Scroll untuk baca artikel
AgamaArtikelBeritaOpini

Protes Azan Maghrib Lewat Running Text Selama Kunjungan Paus Fransiskus: Rezim Ini Terjangkit Islamofobia?

×

Protes Azan Maghrib Lewat Running Text Selama Kunjungan Paus Fransiskus: Rezim Ini Terjangkit Islamofobia?

Sebarkan artikel ini
Menteri Agama RI, Yaqut Choil Qoumas turut menyambut kedatangan Paus Fransiskus di Jakarta, Indonesia. (Foto: ist)
OPINI
Oleh: Sandi Pusaka Herman (SPH)
Penulis adalah Pengurus Korp Alumni Himpunan Mahasiswa Islam (KAHMI) Kabupaten Ogan Ilir sekaligus Pemimpin Redaksi Tribunepos.com

TRIBUNEPOS.COM – Imbauan yang dikeluarkan Kementerian Agama RI terkait penyiaran azan Maghrib melalui teks berjalan atau running text selama kunjungan Paus Fransiskus ke Indonesia menuai gelombang kritik.

Langkah ini dianggap oleh banyak kalangan sebagai bentuk intoleransi terhadap keberagaman yang telah lama terjalin di Indonesia.

Kunjungan Paus Fransiskus pada 3-6 September 2024 ini seharusnya menjadi momentum yang indah bagi persaudaraan antarumat beragama.

Namun, imbauan dari Kementerian Agama yang meminta agar azan Maghrib disiarkan melalui running text selama misa yang dipimpin oleh Paus Fransiskus di Stadion Utama Gelora Bung Karno (SUGBK) pada 5 September 2024, telah memicu kontroversi yang tidak bisa diabaikan.

Penulis sebagai seorang Muslim Indonesia, tidak mempermasalahkan kegiatan agama lain, termasuk kunjungan Paus Fransiskus, selama tidak ada upaya mencampuradukkan ajaran agama atau menegasikan kegiatan agama lain pada saat yang bersamaan.

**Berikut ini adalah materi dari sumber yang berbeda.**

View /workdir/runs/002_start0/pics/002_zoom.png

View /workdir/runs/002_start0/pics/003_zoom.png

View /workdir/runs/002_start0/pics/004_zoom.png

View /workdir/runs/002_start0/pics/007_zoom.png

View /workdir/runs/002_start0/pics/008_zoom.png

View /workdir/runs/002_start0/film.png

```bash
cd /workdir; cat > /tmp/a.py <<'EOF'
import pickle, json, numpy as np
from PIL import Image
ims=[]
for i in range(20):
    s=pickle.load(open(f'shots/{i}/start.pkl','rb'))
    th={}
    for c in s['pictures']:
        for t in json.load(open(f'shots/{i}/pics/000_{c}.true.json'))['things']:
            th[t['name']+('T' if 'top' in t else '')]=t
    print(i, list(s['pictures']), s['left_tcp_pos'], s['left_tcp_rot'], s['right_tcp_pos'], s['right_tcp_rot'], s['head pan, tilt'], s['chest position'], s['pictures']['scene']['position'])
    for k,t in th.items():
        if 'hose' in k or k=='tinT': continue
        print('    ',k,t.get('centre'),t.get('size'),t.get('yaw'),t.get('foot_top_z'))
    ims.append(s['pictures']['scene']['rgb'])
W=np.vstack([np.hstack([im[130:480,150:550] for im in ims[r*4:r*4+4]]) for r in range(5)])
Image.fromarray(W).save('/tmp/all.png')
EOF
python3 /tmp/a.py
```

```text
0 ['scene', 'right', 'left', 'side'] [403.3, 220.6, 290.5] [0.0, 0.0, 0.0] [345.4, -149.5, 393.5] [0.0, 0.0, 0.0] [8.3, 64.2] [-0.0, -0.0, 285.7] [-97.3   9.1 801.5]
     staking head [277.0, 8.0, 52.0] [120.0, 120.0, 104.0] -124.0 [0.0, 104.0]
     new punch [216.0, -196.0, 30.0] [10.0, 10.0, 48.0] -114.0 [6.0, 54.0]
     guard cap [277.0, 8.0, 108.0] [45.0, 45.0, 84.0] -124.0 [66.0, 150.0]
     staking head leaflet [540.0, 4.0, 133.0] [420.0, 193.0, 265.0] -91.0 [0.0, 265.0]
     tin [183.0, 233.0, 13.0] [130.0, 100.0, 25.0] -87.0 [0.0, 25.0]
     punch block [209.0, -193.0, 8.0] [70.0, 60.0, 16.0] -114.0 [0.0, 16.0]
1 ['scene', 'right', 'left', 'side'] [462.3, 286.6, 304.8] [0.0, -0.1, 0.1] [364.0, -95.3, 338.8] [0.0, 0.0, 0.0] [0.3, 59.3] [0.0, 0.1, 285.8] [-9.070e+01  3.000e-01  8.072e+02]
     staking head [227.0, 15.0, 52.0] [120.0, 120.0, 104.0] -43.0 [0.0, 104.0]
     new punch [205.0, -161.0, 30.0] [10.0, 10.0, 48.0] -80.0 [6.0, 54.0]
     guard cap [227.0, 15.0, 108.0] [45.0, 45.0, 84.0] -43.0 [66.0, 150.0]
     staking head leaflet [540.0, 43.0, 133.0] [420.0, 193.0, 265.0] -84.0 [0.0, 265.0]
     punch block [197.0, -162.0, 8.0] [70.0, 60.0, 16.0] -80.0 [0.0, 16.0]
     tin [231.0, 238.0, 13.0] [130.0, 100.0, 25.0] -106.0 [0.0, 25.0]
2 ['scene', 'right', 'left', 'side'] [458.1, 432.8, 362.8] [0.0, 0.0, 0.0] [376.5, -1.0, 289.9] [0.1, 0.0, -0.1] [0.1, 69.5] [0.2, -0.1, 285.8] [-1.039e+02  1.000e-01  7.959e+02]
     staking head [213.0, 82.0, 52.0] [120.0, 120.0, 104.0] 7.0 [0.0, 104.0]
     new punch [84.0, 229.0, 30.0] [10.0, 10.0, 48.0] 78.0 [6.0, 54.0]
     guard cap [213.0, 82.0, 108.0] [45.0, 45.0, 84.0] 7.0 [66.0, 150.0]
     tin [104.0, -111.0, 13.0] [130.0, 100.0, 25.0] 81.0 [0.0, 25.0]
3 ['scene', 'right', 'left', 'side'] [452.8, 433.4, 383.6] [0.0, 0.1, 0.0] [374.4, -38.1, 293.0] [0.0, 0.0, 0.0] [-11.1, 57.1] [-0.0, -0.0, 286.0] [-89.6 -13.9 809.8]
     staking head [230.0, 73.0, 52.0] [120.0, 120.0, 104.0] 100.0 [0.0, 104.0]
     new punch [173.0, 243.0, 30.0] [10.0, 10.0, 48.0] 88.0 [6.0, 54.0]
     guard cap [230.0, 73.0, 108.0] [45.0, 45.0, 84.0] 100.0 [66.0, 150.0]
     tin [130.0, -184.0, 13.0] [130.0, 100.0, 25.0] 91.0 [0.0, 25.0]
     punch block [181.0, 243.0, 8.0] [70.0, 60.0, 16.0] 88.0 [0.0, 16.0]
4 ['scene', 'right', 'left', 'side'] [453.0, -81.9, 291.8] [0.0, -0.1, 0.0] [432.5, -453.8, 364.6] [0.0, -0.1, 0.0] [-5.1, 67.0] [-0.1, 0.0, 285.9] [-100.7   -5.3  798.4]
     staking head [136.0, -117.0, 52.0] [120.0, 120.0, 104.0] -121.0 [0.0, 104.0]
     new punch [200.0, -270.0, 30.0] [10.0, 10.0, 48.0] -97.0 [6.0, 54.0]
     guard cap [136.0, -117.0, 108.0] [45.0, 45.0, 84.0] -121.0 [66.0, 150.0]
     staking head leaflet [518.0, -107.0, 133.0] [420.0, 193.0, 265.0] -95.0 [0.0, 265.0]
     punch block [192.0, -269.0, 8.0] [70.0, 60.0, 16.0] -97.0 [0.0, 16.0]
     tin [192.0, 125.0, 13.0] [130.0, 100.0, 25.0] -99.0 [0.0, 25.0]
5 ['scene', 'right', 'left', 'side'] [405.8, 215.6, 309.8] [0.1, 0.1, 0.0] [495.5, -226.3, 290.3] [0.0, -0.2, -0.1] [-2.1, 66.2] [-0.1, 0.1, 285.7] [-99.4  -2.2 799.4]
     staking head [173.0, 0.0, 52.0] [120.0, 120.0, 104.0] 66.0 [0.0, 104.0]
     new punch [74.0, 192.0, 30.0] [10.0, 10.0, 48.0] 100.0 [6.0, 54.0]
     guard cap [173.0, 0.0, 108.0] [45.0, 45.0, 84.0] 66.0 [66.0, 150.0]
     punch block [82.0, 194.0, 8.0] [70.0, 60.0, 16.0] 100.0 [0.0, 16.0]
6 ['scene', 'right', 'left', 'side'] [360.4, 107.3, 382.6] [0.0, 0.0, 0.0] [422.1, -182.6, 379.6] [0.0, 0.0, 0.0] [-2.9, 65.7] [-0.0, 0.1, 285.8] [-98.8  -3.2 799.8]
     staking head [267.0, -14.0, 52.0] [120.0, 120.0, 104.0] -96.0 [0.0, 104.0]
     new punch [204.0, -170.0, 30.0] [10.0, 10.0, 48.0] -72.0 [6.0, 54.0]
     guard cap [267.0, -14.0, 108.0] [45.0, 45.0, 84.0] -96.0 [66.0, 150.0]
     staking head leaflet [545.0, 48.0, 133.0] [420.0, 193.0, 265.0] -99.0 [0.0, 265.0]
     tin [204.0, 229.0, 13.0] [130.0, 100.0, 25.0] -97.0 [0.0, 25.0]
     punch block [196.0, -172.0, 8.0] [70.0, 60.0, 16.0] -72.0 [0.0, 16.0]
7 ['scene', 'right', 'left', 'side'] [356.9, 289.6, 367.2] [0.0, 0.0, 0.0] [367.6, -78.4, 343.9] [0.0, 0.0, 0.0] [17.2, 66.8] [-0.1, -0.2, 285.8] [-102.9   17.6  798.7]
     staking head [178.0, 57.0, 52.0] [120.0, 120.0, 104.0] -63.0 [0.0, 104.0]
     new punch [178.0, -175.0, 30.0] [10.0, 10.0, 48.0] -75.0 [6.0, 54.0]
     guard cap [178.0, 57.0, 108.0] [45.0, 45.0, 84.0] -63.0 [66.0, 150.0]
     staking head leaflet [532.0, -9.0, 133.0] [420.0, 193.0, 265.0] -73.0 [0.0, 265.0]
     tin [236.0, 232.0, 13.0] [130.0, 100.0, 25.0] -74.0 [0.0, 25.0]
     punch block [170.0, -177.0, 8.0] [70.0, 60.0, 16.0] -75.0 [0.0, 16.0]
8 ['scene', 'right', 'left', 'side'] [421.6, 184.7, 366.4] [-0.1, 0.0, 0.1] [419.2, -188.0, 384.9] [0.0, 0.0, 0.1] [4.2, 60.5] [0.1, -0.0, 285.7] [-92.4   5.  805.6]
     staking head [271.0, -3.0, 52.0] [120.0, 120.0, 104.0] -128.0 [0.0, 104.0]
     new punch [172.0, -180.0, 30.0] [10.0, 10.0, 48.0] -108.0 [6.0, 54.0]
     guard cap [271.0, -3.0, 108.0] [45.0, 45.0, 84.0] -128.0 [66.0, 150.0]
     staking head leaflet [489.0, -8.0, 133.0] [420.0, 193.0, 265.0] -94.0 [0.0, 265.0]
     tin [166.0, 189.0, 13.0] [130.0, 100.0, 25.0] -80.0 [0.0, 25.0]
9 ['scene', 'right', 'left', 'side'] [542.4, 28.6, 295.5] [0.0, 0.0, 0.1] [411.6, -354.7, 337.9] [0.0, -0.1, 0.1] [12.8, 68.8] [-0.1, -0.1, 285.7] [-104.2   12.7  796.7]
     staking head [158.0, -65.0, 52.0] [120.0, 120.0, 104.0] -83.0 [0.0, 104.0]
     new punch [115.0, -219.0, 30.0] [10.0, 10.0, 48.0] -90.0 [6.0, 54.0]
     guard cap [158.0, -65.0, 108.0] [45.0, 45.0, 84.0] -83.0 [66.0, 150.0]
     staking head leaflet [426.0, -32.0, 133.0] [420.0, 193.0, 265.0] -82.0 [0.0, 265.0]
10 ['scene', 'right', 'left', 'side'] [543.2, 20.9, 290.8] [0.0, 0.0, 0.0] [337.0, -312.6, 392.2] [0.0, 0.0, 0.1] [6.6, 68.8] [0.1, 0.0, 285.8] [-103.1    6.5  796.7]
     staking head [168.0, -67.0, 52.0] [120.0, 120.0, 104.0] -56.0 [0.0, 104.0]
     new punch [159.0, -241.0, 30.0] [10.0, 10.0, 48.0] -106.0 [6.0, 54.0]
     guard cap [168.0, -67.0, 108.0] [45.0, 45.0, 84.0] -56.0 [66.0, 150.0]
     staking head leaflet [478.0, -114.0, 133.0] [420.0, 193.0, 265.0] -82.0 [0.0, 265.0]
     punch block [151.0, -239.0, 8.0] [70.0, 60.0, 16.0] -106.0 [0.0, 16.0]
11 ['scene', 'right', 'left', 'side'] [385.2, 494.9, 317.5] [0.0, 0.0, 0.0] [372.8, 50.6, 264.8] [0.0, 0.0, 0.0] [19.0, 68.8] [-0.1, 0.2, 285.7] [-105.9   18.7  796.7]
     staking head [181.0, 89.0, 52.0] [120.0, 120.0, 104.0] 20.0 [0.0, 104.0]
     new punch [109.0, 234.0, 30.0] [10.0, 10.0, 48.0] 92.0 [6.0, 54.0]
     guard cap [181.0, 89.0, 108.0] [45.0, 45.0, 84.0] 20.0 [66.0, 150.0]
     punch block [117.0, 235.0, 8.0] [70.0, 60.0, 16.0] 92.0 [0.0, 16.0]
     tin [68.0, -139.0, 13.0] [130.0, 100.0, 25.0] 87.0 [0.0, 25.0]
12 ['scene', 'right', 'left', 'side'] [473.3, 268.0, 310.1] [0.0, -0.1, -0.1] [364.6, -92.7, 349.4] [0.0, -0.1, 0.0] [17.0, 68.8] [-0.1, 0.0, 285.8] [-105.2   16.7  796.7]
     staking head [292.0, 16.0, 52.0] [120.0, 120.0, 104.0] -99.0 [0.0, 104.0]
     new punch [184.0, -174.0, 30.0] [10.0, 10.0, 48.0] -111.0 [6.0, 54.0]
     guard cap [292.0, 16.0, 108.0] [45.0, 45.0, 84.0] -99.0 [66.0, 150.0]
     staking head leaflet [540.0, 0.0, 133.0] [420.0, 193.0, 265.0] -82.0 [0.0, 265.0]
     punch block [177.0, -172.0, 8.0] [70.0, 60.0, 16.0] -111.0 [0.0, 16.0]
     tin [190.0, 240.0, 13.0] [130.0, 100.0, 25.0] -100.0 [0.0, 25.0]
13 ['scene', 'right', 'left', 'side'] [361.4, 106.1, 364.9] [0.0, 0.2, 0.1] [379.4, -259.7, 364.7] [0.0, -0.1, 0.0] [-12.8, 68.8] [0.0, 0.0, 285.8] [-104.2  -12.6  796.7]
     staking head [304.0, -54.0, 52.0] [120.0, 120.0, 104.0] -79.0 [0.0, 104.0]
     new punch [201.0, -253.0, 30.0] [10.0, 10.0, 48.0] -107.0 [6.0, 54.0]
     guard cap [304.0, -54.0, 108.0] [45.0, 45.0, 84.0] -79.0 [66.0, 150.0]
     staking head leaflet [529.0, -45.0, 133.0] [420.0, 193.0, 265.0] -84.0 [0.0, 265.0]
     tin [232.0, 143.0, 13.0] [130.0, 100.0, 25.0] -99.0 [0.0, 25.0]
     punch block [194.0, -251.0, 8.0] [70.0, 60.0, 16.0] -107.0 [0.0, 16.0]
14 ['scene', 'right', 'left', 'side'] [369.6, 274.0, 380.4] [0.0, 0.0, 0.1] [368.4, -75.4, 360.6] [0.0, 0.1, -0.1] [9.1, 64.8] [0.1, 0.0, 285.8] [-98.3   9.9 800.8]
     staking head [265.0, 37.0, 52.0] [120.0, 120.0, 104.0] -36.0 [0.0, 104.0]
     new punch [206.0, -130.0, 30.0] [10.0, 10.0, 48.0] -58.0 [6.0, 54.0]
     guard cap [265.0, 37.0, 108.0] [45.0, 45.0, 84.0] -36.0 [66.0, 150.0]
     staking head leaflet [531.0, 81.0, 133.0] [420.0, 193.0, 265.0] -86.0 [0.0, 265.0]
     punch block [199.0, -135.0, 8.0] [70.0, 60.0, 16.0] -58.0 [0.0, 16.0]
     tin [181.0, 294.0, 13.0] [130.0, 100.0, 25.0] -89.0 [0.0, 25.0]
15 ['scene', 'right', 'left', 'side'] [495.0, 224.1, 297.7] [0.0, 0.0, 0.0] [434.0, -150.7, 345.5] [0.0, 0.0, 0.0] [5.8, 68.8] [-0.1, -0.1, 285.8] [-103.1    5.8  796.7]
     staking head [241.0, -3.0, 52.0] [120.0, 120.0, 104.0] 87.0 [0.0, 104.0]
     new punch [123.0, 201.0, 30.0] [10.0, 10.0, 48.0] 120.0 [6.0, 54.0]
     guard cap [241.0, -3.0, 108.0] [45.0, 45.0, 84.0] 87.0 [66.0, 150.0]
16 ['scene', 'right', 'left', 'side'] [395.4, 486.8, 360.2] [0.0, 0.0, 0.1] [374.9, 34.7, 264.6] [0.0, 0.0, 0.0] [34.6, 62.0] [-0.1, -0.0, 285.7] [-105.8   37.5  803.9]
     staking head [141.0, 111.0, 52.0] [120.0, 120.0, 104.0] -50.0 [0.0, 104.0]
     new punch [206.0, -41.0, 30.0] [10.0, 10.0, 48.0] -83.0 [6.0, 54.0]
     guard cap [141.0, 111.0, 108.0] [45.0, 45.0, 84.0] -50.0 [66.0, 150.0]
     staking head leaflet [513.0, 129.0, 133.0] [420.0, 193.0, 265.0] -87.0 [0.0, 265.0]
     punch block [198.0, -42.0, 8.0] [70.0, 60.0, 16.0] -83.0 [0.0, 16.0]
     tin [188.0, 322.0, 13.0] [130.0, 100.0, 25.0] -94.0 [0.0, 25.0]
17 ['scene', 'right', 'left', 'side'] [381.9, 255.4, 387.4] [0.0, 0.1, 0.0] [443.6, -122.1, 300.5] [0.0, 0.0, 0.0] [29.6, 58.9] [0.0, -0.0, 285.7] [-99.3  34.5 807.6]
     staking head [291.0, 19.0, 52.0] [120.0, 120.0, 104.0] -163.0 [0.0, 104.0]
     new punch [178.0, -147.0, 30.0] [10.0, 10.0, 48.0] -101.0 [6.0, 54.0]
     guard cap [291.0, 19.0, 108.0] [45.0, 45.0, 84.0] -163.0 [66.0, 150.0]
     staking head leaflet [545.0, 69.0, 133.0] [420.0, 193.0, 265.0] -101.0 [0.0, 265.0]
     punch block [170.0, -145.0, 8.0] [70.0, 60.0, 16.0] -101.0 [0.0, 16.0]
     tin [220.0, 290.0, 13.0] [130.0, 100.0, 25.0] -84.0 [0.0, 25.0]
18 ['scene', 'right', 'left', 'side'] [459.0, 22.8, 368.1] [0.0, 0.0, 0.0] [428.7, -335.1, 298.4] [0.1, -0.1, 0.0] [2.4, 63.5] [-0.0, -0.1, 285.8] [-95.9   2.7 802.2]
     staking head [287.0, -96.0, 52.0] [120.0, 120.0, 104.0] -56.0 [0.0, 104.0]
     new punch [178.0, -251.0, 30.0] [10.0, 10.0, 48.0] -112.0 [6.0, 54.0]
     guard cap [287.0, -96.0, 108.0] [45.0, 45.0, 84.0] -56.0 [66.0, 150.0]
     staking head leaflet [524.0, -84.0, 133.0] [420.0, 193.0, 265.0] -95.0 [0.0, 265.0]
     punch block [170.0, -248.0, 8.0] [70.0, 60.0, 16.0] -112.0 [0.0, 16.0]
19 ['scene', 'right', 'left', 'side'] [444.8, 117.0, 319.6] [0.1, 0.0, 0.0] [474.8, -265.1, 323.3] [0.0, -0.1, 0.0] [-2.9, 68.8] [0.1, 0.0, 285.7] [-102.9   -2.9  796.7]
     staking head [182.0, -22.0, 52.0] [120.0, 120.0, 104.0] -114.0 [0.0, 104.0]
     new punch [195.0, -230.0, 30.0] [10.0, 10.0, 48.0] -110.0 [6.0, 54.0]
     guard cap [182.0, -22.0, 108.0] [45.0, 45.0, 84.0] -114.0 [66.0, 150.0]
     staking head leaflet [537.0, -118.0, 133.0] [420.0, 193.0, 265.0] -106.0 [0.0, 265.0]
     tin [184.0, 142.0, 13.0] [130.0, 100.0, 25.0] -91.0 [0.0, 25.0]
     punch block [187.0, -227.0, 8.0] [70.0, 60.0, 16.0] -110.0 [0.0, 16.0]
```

Sebagaimana prinsip Islam, “Lakum dinukum waliyadin,” yang berarti “Bagimu agamamu, bagiku agamaku.”

Namun, surat dari Direktur Jenderal Penyelenggaraan Pos dan Informatika (PPI) Kementerian Komunikasi dan Informatika yang mendukung penyiaran azan melalui running text ini dinilai sebagai bentuk pertentangan terhadap penyiaran azan yang telah menjadi tradisi dan budaya Indonesia.

Siaran azan Maghrib di televisi dan radio telah menjadi bagian integral dari kehidupan masyarakat Indonesia selama puluhan tahun.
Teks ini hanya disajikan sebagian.